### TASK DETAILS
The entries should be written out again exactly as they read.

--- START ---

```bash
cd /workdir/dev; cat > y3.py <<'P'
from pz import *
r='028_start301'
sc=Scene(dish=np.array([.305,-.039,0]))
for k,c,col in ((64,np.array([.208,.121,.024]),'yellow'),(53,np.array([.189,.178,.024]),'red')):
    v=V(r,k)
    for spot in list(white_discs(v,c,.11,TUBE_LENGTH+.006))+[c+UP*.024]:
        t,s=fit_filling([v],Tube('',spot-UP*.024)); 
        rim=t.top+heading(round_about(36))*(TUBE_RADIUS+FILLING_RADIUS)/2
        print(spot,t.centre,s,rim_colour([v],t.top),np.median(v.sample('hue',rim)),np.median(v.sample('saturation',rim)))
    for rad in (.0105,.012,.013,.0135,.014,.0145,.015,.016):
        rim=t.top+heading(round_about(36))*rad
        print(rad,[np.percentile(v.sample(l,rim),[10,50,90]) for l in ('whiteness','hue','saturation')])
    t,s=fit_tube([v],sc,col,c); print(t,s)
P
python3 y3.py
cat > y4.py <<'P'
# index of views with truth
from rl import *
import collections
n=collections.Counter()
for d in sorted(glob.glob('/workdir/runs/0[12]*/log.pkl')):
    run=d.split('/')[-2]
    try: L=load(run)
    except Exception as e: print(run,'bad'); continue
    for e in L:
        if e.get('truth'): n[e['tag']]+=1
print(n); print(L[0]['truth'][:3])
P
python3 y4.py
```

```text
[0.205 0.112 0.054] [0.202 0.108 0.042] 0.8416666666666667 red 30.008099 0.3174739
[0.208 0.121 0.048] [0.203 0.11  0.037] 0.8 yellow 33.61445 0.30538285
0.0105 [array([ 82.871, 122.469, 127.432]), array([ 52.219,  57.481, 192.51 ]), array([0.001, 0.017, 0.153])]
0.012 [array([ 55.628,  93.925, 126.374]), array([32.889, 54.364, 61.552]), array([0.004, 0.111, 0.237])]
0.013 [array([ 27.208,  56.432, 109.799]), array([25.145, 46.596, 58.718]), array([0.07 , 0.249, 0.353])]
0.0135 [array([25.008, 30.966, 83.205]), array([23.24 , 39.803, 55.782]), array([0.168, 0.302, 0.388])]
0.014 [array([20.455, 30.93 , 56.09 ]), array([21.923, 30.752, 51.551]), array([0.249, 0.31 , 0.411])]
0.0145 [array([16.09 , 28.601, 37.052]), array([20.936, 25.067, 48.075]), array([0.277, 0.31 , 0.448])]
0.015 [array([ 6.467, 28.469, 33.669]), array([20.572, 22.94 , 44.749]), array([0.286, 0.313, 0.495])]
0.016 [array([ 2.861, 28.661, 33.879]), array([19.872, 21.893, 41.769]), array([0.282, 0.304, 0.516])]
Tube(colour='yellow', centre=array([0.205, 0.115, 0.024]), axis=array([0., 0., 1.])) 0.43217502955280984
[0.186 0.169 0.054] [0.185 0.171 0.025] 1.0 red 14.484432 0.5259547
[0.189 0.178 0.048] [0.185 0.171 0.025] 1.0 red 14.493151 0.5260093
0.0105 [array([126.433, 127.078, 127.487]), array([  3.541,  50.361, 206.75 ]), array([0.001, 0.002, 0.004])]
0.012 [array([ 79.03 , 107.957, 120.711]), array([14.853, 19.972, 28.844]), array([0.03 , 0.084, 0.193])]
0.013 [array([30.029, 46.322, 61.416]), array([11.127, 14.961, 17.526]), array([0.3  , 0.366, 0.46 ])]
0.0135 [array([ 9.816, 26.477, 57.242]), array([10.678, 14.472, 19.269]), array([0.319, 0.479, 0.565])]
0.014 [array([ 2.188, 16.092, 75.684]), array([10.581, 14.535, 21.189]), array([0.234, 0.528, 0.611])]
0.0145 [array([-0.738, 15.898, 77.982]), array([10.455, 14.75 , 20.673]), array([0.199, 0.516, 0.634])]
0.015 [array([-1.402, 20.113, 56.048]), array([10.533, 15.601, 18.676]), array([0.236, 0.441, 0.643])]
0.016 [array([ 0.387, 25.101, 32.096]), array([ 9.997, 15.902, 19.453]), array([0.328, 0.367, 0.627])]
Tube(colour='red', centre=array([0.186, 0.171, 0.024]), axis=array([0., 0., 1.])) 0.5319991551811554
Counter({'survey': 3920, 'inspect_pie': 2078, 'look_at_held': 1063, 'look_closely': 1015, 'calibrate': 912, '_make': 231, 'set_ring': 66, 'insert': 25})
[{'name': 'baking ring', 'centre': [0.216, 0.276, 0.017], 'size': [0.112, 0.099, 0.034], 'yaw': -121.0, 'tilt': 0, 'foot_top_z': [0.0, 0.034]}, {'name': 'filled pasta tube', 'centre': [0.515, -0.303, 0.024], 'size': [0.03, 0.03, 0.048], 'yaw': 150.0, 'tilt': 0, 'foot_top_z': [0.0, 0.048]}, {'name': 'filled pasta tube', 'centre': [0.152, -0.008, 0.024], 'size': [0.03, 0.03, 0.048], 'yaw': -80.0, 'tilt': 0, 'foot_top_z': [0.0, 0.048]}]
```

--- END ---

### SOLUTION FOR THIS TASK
```bash
cd /workdir/dev; cat > y3.py <<'P'
from pz import *
r='028_start301'
sc=Scene(dish=np.array([.305,-.039,0]))
for k,c,col in ((64,np.array([.208,.121,.024]),'yellow'),(53,np.array([.189,.178,.024]),'red')):
    v=V(r,k)
    for spot in list(white_discs(v,c,.11,TUBE_LENGTH+.006))+[c+UP*.024]:
        t,s=fit_filling([v],Tube('',spot-UP*.024)); 
        rim=t.top+heading(round_about(36))*(TUBE_RADIUS+FILLING_RADIUS)/2
        print(spot,t.centre,s,rim_colour([v],t.top),np.median(v.sample('hue',rim)),np.median(v.sample('saturation',rim)))
    for rad in (.0105,.012,.013,.0135,.014,.0145,.015,.016):
        rim=t.top+heading(round_about(36))*rad
        print(rad,[np.percentile(v.sample(l,rim),[10,50,90]) for l in ('whiteness','hue','saturation')])
    t,s=fit_tube([v],sc,col,c); print(t,s)
P
python3 y3.py
cat > y4.py <<'P'
# index of views with truth
from rl import *
import collections
n=collections.Counter()
for d in sorted(glob.glob('/workdir/runs/0[12]*/log.pkl')):
    run=d.split('/')[-2]
    try: L=load(run)
    except Exception as e: print(run,'bad'); continue
    for e in L:
        if e.get('truth'): n[e['tag']]+=1
print(n); print(L[0]['truth'][:3])
P
python3 y4.py
```

```text
[0.205 0.112 0.054] [0.202 0.108 0.042] 0.8416666666666667 red 30.008099 0.3174739
[0.208 0.121 0.048] [0.203 0.11  0.037] 0.8 yellow 33.61445 0.30538285
0.0105 [array([ 82.871, 122.469, 127.432]), array([ 52.219,  57.481, 192.51 ]), array([0.001, 0.017, 0.153])]
0.012 [array([ 55.628,  93.925, 126.374]), array([32.889, 54.364, 61.552]), array([0.004, 0.111, 0.237])]
0.013 [array([ 27.208,  56.432, 109.799]), array([25.145, 46.596, 58.718]), array([0.07 , 0.249, 0.353])]
0.0135 [array([25.008, 30.966, 83.205]), array([23.24 , 39.803, 55.782]), array([0.168, 0.302, 0.388])]
0.014 [array([20.455, 30.93 , 56.09 ]), array([21.923, 30.752, 51.551]), array([0.249, 0.31 , 0.411])]
0.0145 [array([16.09 , 28.601, 37.052]), array([20.936, 25.067, 48.075]), array([0.277, 0.31 , 0.448])]
0.015 [array([ 6.467, 28.469, 33.669]), array([20.572, 22.94 , 44.749]), array([0.286, 0.313, 0.495])]
0.016 [array([ 2.861, 28.661, 33.879]), array([19.872, 21.893, 41.769]), array([0.282, 0.304, 0.516])]
Tube(colour='yellow', centre=array([0.205, 0.115, 0.024]), axis=array([0., 0., 1.])) 0.43217502955280984
[0.186 0.169 0.054] [0.185 0.171 0.025] 1.0 red 14.484432 0.5259547
[0.189 0.178 0.048] [0.185 0.171 0.025] 1.0 red 14.493151 0.5260093
0.0105 [array([126.433, 127.078, 127.487]), array([  3.541,  50.361, 206.75 ]), array([0.001, 0.002, 0.004])]
0.012 [array([ 79.03 , 107.957, 120.711]), array([14.853, 19.972, 28.844]), array([0.03 , 0.084, 0.193])]
0.013 [array([30.029, 46.322, 61.416]), array([11.127, 14.961, 17.526]), array([0.3  , 0.366, 0.46 ])]
0.0135 [array([ 9.816, 26.477, 57.242]), array([10.678, 14.472, 19.269]), array([0.319, 0.479, 0.565])]
0.014 [array([ 2.188, 16.092, 75.684]), array([10.581, 14.535, 21.189]), array([0.234, 0.528, 0.611])]
0.0145 [array([-0.738, 15.898, 77.982]), array([10.455, 14.75 , 20.673]), array([0.199, 0.516, 0.634])]
0.015 [array([-1.402, 20.113, 56.048]), array([10.533, 15.601, 18.676]), array([0.236, 0.441, 0.643])]
0.016 [array([ 0.387, 25.101, 32.096]), array([ 9.997, 15.902, 19.453]), array([0.328, 0.367, 0.627])]
Tube(colour='red', centre=array([0.186, 0.171, 0.024]), axis=array([0., 0., 1.])) 0.5319991551811554
Counter({'survey': 3920, 'inspect_pie': 2078, 'look_at_held': 1063, 'look_closely': 1015, 'calibrate': 912, '_make': 231, 'set_ring': 66, 'insert': 25})
[{'name': 'baking ring', 'centre': [0.216, 0.276, 0.017], 'size': [0.112, 0.099, 0.034], 'yaw': -121.0, 'tilt': 0, 'foot_top_z': [0.0, 0.034]}, {'name': 'filled pasta tube', 'centre': [0.515, -0.303, 0.024], 'size': [0.03, 0.03, 0.048], 'yaw': 150.0, 'tilt': 0, 'foot_top_z': [0.0, 0.048]}, {'name': 'filled pasta tube', 'centre': [0.152, -0.008, 0.024], 'size': [0.03, 0.03, 0.048], 'yaw': -80.0, 'tilt': 0, 'foot_top_z': [0.0, 0.048]}]
```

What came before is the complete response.